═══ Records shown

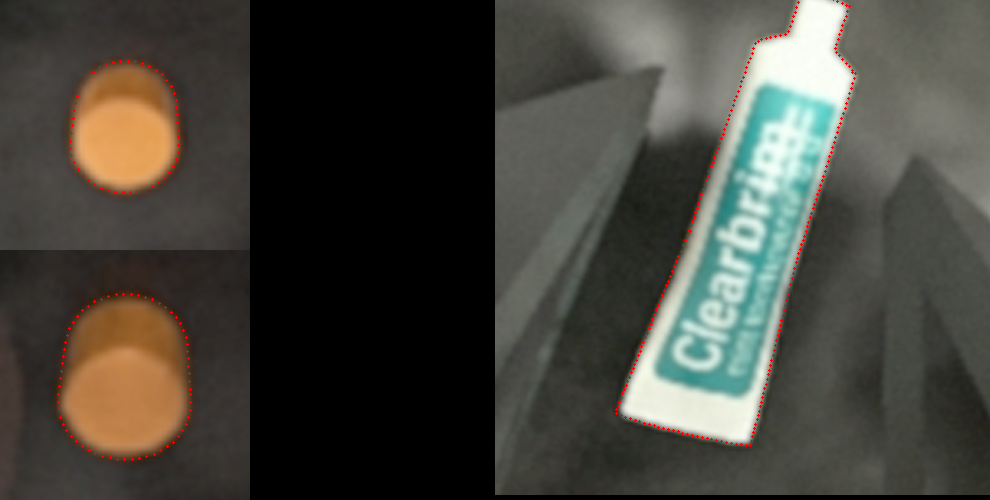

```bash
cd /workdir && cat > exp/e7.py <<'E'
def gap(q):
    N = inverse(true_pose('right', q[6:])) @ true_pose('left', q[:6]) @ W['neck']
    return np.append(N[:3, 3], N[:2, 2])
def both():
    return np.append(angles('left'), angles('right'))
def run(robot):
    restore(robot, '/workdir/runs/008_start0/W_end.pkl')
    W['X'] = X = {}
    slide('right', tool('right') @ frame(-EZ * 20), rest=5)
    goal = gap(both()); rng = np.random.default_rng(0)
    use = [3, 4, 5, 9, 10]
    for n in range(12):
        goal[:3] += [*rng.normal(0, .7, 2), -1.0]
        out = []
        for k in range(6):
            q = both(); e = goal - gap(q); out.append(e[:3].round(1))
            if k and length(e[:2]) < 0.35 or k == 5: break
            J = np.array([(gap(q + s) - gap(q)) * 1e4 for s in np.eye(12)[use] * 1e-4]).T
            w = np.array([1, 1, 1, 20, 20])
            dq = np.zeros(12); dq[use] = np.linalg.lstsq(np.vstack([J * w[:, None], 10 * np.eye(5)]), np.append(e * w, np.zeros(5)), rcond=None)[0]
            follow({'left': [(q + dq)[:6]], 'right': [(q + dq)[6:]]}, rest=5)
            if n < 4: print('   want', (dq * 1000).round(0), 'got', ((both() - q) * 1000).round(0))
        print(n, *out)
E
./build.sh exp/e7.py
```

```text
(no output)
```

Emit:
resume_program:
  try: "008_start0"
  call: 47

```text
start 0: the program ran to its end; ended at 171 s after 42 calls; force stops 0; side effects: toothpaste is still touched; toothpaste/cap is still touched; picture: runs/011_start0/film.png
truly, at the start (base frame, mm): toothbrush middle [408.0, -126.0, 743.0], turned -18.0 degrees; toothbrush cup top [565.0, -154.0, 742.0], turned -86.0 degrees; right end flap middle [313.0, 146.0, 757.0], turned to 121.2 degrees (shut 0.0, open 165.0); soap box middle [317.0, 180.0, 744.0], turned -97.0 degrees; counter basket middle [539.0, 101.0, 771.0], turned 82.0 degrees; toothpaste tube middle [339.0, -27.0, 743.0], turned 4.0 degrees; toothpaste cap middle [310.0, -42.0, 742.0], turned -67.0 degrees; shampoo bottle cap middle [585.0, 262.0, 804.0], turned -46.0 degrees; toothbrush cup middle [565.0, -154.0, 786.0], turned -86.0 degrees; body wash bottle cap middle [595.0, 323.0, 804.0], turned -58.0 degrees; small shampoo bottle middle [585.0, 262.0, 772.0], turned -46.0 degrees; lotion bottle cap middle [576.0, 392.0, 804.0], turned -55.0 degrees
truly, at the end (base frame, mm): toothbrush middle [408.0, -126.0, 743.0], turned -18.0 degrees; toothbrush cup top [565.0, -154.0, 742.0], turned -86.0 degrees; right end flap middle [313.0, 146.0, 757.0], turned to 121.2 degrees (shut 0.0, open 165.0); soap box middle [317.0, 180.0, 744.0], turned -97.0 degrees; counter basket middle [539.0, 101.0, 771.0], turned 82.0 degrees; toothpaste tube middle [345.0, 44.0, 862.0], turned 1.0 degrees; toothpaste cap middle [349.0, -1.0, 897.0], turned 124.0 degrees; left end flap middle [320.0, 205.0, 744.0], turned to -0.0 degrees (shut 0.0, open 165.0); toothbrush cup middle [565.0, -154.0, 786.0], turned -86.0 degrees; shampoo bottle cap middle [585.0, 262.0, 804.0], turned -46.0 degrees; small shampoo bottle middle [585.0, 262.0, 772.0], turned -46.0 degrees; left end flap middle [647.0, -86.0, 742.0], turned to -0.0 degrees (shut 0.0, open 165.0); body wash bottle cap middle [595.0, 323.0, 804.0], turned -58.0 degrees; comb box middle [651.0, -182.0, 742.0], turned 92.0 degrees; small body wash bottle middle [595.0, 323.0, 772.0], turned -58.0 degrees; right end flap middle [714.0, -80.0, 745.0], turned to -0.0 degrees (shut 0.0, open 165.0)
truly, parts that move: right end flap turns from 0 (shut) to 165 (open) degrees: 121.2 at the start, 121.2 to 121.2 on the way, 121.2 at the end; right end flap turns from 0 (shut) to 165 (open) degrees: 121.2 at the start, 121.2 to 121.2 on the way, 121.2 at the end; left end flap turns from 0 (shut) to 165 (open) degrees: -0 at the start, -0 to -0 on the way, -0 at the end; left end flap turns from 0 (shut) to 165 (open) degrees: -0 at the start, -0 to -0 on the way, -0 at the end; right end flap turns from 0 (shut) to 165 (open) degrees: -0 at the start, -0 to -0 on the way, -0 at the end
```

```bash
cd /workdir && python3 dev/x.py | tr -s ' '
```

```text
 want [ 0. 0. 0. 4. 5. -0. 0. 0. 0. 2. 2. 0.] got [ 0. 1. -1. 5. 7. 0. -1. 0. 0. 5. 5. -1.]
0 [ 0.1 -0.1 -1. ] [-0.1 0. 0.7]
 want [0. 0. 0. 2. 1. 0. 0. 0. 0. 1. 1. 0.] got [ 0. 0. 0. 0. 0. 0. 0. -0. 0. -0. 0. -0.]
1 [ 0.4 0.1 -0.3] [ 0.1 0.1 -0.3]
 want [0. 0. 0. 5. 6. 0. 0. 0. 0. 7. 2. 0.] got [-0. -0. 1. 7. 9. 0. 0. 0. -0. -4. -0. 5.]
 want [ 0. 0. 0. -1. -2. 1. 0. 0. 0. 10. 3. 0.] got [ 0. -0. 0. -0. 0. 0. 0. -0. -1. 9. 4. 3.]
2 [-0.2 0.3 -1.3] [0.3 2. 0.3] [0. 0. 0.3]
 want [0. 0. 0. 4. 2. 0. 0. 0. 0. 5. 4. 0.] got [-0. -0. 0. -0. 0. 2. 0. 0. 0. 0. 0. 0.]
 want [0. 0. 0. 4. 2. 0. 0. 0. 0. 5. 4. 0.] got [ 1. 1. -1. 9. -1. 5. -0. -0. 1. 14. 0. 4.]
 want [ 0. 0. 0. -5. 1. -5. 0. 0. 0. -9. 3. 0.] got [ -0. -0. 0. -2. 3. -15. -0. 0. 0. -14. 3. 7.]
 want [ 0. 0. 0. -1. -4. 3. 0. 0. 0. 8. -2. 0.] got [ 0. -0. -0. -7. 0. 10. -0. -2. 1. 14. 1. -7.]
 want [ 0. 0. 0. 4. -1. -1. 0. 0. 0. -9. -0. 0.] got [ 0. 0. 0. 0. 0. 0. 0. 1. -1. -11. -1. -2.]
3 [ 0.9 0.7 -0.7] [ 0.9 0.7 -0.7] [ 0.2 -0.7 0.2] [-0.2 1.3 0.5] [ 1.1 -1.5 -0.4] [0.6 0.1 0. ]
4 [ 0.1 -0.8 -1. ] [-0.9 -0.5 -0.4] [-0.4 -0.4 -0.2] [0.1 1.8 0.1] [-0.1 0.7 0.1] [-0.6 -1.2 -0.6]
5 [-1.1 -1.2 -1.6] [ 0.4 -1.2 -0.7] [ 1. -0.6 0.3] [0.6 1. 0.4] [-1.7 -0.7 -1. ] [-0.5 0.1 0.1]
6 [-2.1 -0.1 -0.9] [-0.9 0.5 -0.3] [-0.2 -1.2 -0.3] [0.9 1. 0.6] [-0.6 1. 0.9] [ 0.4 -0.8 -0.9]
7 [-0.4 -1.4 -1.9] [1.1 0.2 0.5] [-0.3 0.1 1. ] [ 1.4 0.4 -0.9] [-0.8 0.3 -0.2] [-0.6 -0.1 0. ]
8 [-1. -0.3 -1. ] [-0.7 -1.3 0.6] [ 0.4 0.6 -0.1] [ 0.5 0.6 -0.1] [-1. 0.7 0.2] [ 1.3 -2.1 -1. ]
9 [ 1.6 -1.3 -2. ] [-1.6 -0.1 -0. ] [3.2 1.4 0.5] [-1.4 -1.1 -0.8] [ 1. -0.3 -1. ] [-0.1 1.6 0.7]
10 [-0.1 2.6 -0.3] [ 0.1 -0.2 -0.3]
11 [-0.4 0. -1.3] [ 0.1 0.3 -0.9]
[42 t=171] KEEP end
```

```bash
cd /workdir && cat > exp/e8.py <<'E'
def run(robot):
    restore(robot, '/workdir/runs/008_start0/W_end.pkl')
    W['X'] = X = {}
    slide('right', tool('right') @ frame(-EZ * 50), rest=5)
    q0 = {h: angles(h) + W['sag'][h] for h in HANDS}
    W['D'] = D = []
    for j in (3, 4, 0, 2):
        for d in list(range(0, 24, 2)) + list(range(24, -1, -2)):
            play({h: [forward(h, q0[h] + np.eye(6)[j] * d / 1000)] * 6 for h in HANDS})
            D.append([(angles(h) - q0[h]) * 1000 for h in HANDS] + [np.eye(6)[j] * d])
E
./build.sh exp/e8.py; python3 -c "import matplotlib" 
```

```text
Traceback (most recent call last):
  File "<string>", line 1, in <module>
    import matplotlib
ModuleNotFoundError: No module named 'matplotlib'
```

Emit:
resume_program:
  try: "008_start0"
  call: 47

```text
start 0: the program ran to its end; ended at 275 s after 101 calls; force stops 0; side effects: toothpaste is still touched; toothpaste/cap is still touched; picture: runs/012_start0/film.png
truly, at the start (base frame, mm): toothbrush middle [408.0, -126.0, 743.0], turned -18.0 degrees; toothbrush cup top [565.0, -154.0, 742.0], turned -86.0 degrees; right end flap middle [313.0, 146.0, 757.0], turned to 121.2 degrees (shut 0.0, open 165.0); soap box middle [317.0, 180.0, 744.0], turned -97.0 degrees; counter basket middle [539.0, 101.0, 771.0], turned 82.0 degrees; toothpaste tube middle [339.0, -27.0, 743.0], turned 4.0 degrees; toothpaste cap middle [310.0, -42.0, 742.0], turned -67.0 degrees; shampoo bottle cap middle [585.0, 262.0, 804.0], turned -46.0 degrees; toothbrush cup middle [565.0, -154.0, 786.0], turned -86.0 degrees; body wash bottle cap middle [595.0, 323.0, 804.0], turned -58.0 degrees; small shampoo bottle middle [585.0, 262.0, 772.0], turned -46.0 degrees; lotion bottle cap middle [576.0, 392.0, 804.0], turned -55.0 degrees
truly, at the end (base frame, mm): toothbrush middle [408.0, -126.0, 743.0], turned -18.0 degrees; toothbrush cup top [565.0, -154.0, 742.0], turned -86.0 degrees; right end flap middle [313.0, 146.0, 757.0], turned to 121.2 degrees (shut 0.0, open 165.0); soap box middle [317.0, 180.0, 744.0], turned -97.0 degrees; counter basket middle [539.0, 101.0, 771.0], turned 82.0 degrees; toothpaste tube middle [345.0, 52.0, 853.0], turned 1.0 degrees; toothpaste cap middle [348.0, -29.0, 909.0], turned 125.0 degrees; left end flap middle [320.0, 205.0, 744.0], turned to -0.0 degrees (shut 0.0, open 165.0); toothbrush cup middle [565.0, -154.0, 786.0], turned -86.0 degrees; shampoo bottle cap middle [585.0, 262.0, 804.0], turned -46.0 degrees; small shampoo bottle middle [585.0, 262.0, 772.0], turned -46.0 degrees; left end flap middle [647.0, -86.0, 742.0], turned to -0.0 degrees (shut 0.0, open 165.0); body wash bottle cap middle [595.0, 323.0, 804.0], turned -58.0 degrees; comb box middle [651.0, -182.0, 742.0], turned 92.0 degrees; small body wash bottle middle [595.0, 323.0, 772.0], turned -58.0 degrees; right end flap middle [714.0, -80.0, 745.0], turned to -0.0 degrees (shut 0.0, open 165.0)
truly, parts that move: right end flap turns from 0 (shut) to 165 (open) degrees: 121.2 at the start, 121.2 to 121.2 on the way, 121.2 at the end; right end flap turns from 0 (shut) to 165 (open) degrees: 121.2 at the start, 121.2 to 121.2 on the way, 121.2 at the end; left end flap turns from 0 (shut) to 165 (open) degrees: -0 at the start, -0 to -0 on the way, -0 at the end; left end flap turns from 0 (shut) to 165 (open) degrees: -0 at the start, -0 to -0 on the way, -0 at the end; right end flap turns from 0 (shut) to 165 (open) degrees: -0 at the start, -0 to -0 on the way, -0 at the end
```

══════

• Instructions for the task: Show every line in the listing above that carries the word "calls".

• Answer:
start 0: the program ran to its end; ended at 171 s after 42 calls; force stops 0; side effects: toothpaste is still touched; toothpaste/cap is still touched; picture: runs/011_start0/film.png
start 0: the program ran to its end; ended at 275 s after 101 calls; force stops 0; side effects: toothpaste is still touched; toothpaste/cap is still touched; picture: runs/012_start0/film.png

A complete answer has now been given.